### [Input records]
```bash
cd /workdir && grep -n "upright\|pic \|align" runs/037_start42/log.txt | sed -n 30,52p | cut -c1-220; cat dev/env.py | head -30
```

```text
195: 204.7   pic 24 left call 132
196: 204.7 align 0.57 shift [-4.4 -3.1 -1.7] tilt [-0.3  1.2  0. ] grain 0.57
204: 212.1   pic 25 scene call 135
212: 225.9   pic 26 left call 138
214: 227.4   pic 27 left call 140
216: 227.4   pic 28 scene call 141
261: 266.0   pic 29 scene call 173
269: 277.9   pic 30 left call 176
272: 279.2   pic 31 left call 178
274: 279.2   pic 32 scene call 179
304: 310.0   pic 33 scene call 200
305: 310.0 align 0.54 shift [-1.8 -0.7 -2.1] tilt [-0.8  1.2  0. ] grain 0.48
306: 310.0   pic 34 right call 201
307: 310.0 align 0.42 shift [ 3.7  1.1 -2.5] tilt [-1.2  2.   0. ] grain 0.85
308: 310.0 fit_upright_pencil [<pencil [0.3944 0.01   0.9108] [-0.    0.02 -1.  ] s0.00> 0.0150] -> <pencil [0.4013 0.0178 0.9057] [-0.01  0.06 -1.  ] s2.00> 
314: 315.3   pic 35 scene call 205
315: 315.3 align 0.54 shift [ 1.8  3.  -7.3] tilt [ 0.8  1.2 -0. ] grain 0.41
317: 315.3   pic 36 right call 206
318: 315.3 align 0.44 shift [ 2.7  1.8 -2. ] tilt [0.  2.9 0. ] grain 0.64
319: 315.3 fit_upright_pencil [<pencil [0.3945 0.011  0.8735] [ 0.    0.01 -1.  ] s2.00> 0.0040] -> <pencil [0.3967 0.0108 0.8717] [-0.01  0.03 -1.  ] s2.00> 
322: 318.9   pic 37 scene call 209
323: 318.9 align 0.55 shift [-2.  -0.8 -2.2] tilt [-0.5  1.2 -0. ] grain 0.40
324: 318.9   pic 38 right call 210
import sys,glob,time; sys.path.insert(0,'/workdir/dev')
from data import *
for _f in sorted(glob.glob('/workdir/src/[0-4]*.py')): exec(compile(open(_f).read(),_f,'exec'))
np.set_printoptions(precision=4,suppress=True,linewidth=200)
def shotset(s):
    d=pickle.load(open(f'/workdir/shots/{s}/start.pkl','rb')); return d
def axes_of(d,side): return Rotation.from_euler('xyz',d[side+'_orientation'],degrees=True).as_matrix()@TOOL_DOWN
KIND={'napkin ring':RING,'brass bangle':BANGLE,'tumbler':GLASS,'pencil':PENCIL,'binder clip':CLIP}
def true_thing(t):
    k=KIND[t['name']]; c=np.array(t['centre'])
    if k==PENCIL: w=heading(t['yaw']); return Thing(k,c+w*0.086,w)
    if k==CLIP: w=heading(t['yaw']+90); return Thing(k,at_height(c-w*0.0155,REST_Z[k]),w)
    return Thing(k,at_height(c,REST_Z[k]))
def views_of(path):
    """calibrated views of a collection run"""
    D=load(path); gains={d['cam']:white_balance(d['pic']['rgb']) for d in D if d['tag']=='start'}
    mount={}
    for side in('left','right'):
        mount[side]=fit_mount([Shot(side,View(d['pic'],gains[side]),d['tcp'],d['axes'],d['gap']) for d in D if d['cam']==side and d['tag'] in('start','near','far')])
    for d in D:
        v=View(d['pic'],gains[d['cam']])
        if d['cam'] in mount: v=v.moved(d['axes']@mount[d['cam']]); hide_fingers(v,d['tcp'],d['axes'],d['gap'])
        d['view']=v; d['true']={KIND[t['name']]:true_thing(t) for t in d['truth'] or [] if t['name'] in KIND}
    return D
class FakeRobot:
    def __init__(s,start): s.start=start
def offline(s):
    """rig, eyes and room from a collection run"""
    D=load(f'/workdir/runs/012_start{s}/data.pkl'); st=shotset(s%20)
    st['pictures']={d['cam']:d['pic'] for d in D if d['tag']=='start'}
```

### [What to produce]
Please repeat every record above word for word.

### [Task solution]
```bash
cd /workdir && grep -n "upright\|pic \|align" runs/037_start42/log.txt | sed -n 30,52p | cut -c1-220; cat dev/env.py | head -30
```

```text
195: 204.7   pic 24 left call 132
196: 204.7 align 0.57 shift [-4.4 -3.1 -1.7] tilt [-0.3  1.2  0. ] grain 0.57
204: 212.1   pic 25 scene call 135
212: 225.9   pic 26 left call 138
214: 227.4   pic 27 left call 140
216: 227.4   pic 28 scene call 141
261: 266.0   pic 29 scene call 173
269: 277.9   pic 30 left call 176
272: 279.2   pic 31 left call 178
274: 279.2   pic 32 scene call 179
304: 310.0   pic 33 scene call 200
305: 310.0 align 0.54 shift [-1.8 -0.7 -2.1] tilt [-0.8  1.2  0. ] grain 0.48
306: 310.0   pic 34 right call 201
307: 310.0 align 0.42 shift [ 3.7  1.1 -2.5] tilt [-1.2  2.   0. ] grain 0.85
308: 310.0 fit_upright_pencil [<pencil [0.3944 0.01   0.9108] [-0.    0.02 -1.  ] s0.00> 0.0150] -> <pencil [0.4013 0.0178 0.9057] [-0.01  0.06 -1.  ] s2.00> 
314: 315.3   pic 35 scene call 205
315: 315.3 align 0.54 shift [ 1.8  3.  -7.3] tilt [ 0.8  1.2 -0. ] grain 0.41
317: 315.3   pic 36 right call 206
318: 315.3 align 0.44 shift [ 2.7  1.8 -2. ] tilt [0.  2.9 0. ] grain 0.64
319: 315.3 fit_upright_pencil [<pencil [0.3945 0.011  0.8735] [ 0.    0.01 -1.  ] s2.00> 0.0040] -> <pencil [0.3967 0.0108 0.8717] [-0.01  0.03 -1.  ] s2.00> 
322: 318.9   pic 37 scene call 209
323: 318.9 align 0.55 shift [-2.  -0.8 -2.2] tilt [-0.5  1.2 -0. ] grain 0.40
324: 318.9   pic 38 right call 210
import sys,glob,time; sys.path.insert(0,'/workdir/dev')
from data import *
for _f in sorted(glob.glob('/workdir/src/[0-4]*.py')): exec(compile(open(_f).read(),_f,'exec'))
np.set_printoptions(precision=4,suppress=True,linewidth=200)
def shotset(s):
    d=pickle.load(open(f'/workdir/shots/{s}/start.pkl','rb')); return d
def axes_of(d,side): return Rotation.from_euler('xyz',d[side+'_orientation'],degrees=True).as_matrix()@TOOL_DOWN
KIND={'napkin ring':RING,'brass bangle':BANGLE,'tumbler':GLASS,'pencil':PENCIL,'binder clip':CLIP}
def true_thing(t):
    k=KIND[t['name']]; c=np.array(t['centre'])
    if k==PENCIL: w=heading(t['yaw']); return Thing(k,c+w*0.086,w)
    if k==CLIP: w=heading(t['yaw']+90); return Thing(k,at_height(c-w*0.0155,REST_Z[k]),w)
    return Thing(k,at_height(c,REST_Z[k]))
def views_of(path):
    """calibrated views of a collection run"""
    D=load(path); gains={d['cam']:white_balance(d['pic']['rgb']) for d in D if d['tag']=='start'}
    mount={}
    for side in('left','right'):
        mount[side]=fit_mount([Shot(side,View(d['pic'],gains[side]),d['tcp'],d['axes'],d['gap']) for d in D if d['cam']==side and d['tag'] in('start','near','far')])
    for d in D:
        v=View(d['pic'],gains[d['cam']])
        if d['cam'] in mount: v=v.moved(d['axes']@mount[d['cam']]); hide_fingers(v,d['tcp'],d['axes'],d['gap'])
        d['view']=v; d['true']={KIND[t['name']]:true_thing(t) for t in d['truth'] or [] if t['name'] in KIND}
    return D
class FakeRobot:
    def __init__(s,start): s.start=start
def offline(s):
    """rig, eyes and room from a collection run"""
    D=load(f'/workdir/runs/012_start{s}/data.pkl'); st=shotset(s%20)
    st['pictures']={d['cam']:d['pic'] for d in D if d['tag']=='start'}
```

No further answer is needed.